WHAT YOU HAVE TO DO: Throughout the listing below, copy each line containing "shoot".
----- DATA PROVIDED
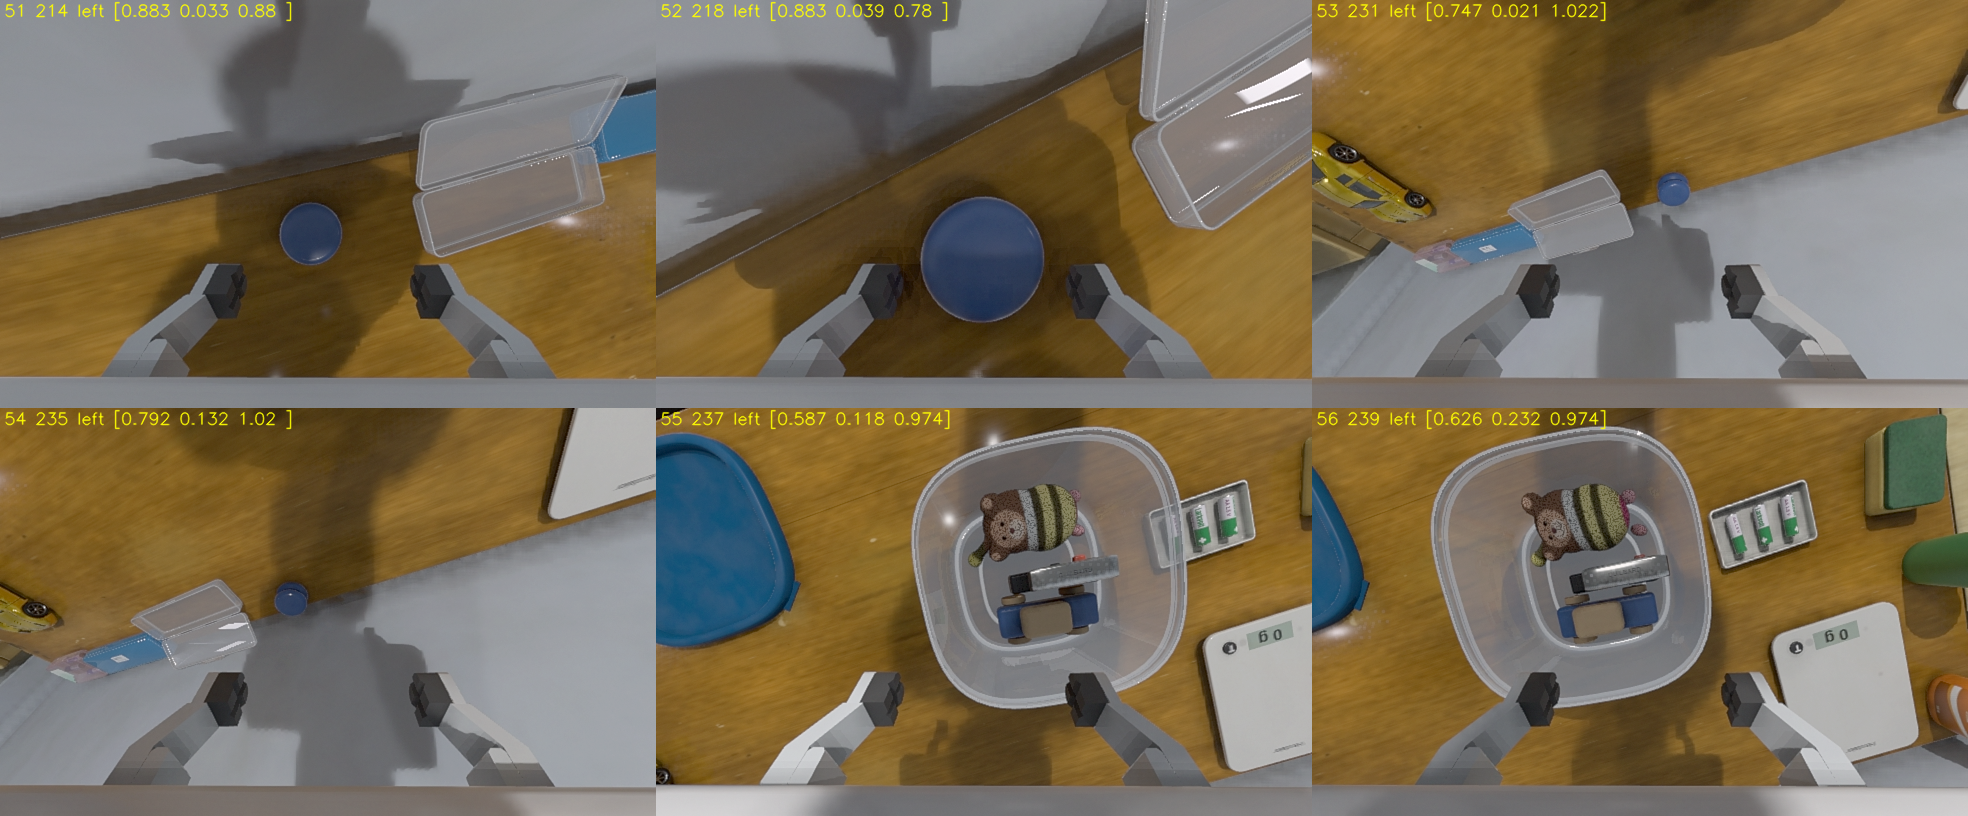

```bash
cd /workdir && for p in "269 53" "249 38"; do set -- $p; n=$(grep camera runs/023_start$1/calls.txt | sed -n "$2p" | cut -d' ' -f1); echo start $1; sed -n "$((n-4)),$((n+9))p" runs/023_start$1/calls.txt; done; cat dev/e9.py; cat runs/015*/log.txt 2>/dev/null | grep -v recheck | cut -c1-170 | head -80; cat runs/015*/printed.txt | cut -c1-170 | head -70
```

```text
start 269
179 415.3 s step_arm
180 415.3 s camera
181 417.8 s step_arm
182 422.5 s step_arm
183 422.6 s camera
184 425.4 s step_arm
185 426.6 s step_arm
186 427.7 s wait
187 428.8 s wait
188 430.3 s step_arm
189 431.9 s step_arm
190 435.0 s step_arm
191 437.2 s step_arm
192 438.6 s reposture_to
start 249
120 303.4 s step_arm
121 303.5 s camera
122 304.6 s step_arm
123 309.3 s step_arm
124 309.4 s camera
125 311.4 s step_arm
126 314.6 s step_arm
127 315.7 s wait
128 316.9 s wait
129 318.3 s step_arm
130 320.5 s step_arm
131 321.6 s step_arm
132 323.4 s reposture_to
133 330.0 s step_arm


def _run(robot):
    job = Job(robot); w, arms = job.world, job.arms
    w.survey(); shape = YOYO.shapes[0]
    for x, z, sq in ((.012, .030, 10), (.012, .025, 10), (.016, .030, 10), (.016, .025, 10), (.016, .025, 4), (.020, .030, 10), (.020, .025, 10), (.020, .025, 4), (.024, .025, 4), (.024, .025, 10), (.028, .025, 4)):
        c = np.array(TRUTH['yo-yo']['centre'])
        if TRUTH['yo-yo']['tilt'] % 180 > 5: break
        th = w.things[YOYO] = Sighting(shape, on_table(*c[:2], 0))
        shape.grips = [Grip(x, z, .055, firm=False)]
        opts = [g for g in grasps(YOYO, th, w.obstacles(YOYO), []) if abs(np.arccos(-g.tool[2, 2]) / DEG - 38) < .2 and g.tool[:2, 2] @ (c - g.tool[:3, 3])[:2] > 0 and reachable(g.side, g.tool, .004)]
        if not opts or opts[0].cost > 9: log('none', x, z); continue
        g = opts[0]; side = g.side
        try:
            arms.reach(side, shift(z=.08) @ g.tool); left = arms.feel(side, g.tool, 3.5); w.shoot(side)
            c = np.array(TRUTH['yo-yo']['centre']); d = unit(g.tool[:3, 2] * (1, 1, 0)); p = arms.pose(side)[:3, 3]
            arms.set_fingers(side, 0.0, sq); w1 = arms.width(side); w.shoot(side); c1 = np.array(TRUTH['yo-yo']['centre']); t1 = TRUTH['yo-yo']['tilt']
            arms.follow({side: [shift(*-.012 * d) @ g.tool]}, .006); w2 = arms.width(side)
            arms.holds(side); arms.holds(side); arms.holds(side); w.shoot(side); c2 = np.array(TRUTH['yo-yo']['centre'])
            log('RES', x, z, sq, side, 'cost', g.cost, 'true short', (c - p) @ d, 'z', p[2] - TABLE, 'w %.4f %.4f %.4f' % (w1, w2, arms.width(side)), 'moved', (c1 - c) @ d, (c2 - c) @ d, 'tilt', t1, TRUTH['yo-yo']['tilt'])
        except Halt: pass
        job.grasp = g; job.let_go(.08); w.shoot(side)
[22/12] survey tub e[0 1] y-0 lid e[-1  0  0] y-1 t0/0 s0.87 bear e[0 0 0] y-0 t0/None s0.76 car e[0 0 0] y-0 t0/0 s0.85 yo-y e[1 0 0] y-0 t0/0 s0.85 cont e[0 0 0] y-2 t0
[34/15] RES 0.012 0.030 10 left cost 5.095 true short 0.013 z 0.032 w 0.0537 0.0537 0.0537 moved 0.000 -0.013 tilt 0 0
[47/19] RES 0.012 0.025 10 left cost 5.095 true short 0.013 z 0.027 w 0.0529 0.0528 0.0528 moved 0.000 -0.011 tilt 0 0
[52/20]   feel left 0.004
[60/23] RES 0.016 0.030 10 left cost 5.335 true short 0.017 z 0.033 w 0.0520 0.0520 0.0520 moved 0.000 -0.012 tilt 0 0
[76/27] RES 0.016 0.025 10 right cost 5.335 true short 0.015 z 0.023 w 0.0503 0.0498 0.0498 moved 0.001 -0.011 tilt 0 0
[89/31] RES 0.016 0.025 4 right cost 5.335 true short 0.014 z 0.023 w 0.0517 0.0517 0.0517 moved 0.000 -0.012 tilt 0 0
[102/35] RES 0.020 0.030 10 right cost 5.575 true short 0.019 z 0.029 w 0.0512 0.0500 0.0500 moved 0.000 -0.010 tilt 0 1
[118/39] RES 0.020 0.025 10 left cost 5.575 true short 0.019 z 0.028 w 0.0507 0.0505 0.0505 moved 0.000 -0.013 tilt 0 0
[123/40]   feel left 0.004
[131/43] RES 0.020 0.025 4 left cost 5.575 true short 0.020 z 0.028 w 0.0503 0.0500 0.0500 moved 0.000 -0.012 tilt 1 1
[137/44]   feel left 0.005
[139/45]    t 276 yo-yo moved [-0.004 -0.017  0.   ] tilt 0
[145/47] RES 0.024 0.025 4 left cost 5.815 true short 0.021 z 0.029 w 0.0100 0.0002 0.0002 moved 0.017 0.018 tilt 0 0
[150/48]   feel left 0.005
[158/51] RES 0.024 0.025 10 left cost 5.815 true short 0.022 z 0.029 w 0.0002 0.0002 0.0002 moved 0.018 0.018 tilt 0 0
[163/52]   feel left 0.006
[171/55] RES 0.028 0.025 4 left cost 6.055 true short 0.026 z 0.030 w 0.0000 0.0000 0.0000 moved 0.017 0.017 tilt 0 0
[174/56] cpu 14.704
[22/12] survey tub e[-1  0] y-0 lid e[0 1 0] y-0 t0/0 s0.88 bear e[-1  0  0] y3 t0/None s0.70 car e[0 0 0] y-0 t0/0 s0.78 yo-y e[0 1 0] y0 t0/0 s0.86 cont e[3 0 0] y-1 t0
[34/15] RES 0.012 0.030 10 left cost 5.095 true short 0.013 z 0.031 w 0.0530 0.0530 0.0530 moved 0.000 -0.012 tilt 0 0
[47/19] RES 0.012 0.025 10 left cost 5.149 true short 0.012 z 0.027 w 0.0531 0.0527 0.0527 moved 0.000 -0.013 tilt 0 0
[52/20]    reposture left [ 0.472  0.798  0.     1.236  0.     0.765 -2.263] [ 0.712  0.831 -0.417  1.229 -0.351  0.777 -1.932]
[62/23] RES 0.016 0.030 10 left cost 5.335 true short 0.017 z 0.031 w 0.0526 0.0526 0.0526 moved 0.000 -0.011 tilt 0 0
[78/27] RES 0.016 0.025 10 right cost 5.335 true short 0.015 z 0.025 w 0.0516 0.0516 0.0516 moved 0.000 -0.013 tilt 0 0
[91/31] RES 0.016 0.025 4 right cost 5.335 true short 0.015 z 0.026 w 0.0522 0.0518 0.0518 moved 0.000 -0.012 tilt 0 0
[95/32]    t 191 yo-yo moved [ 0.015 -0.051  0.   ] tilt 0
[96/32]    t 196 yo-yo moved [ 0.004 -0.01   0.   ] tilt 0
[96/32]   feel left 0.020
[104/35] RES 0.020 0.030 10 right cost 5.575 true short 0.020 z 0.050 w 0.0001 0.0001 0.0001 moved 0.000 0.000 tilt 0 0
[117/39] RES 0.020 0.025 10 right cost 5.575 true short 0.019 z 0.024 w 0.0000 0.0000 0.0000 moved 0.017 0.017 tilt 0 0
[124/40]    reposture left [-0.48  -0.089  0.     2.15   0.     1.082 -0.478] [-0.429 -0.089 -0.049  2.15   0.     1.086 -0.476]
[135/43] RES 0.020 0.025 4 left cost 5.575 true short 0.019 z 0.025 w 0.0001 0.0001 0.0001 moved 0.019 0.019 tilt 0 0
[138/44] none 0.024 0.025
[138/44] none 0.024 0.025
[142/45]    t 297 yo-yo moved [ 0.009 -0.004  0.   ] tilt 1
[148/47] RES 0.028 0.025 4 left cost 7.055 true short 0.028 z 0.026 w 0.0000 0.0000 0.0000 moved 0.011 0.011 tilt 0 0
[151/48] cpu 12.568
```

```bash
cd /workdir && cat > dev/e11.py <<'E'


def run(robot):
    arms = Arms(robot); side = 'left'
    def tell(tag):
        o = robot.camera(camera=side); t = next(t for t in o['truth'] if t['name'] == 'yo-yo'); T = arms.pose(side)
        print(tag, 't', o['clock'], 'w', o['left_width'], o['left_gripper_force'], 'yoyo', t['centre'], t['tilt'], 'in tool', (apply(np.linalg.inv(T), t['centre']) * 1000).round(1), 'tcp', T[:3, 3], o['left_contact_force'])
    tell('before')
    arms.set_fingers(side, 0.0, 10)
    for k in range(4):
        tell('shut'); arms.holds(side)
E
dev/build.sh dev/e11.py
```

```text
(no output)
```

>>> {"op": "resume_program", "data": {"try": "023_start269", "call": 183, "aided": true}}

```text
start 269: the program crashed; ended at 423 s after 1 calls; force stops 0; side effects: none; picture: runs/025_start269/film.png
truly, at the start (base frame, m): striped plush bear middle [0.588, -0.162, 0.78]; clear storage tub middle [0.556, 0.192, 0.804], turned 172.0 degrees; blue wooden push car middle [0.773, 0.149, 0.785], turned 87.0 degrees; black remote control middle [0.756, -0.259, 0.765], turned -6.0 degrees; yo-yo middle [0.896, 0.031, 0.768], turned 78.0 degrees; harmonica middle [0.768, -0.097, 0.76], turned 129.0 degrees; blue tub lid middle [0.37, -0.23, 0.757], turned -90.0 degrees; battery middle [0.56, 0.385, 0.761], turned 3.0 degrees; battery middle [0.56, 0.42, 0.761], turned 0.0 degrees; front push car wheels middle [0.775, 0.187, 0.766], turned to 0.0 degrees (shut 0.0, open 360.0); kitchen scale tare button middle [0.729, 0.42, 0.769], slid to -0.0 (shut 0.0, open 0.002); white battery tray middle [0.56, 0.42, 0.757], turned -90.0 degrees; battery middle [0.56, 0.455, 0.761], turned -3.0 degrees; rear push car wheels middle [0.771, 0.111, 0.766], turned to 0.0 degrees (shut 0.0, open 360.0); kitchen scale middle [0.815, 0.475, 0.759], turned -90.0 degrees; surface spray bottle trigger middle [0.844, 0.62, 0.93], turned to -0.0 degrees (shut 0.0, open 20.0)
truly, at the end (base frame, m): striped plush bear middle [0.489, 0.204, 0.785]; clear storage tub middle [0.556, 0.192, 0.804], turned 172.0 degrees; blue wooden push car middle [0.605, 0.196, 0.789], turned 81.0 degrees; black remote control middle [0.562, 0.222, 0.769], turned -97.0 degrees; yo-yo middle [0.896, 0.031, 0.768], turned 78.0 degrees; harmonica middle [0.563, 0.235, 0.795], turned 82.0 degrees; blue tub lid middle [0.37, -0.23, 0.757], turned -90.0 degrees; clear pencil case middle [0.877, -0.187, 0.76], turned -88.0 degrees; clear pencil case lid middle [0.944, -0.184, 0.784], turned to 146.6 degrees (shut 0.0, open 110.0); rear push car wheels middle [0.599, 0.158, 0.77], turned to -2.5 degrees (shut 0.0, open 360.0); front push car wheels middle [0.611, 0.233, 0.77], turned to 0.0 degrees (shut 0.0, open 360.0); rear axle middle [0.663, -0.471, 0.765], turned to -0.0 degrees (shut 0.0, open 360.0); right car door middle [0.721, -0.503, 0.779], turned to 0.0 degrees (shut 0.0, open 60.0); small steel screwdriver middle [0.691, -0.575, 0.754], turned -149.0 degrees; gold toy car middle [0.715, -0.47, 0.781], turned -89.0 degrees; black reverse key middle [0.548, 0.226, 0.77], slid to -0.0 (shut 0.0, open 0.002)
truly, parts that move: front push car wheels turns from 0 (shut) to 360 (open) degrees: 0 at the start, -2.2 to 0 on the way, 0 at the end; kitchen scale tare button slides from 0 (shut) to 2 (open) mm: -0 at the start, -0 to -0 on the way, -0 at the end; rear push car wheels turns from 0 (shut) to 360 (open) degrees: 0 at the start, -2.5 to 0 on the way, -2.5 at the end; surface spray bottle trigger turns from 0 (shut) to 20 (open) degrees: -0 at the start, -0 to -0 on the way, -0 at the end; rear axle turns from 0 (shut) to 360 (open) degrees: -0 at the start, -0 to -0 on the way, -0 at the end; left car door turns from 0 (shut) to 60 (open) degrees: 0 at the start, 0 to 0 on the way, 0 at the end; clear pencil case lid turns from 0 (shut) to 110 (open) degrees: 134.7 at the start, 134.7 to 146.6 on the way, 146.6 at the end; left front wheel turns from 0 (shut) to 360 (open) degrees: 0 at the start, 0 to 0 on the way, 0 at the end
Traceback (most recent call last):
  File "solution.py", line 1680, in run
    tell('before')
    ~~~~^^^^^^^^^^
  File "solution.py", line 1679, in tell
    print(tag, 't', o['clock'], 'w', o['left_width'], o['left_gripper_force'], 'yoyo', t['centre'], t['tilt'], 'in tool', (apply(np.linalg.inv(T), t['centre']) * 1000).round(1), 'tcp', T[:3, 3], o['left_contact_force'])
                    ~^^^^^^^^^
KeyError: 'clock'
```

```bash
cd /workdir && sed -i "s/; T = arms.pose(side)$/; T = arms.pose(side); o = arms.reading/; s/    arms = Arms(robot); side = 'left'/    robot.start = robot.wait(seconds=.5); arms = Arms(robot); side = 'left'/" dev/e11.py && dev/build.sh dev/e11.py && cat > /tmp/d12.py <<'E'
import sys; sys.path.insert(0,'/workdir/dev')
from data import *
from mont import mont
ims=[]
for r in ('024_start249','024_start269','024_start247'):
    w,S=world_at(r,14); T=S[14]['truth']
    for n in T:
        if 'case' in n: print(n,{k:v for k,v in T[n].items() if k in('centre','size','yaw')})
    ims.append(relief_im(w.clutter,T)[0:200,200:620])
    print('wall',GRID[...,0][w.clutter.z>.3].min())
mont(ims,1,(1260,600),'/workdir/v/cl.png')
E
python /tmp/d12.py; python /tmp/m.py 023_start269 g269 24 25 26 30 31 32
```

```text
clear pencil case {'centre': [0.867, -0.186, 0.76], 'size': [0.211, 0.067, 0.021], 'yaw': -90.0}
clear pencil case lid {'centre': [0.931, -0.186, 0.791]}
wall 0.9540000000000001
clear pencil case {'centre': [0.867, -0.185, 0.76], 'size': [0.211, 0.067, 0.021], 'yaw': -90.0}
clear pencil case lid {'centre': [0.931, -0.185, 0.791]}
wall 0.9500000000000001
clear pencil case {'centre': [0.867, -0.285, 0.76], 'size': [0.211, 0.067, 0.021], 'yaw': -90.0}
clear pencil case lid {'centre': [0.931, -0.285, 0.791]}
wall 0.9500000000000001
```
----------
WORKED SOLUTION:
            arms.reach(side, shift(z=.08) @ g.tool); left = arms.feel(side, g.tool, 3.5); w.shoot(side)
            arms.set_fingers(side, 0.0, sq); w1 = arms.width(side); w.shoot(side); c1 = np.array(TRUTH['yo-yo']['centre']); t1 = TRUTH['yo-yo']['tilt']
            arms.holds(side); arms.holds(side); arms.holds(side); w.shoot(side); c2 = np.array(TRUTH['yo-yo']['centre'])
        job.grasp = g; job.let_go(.08); w.shoot(side)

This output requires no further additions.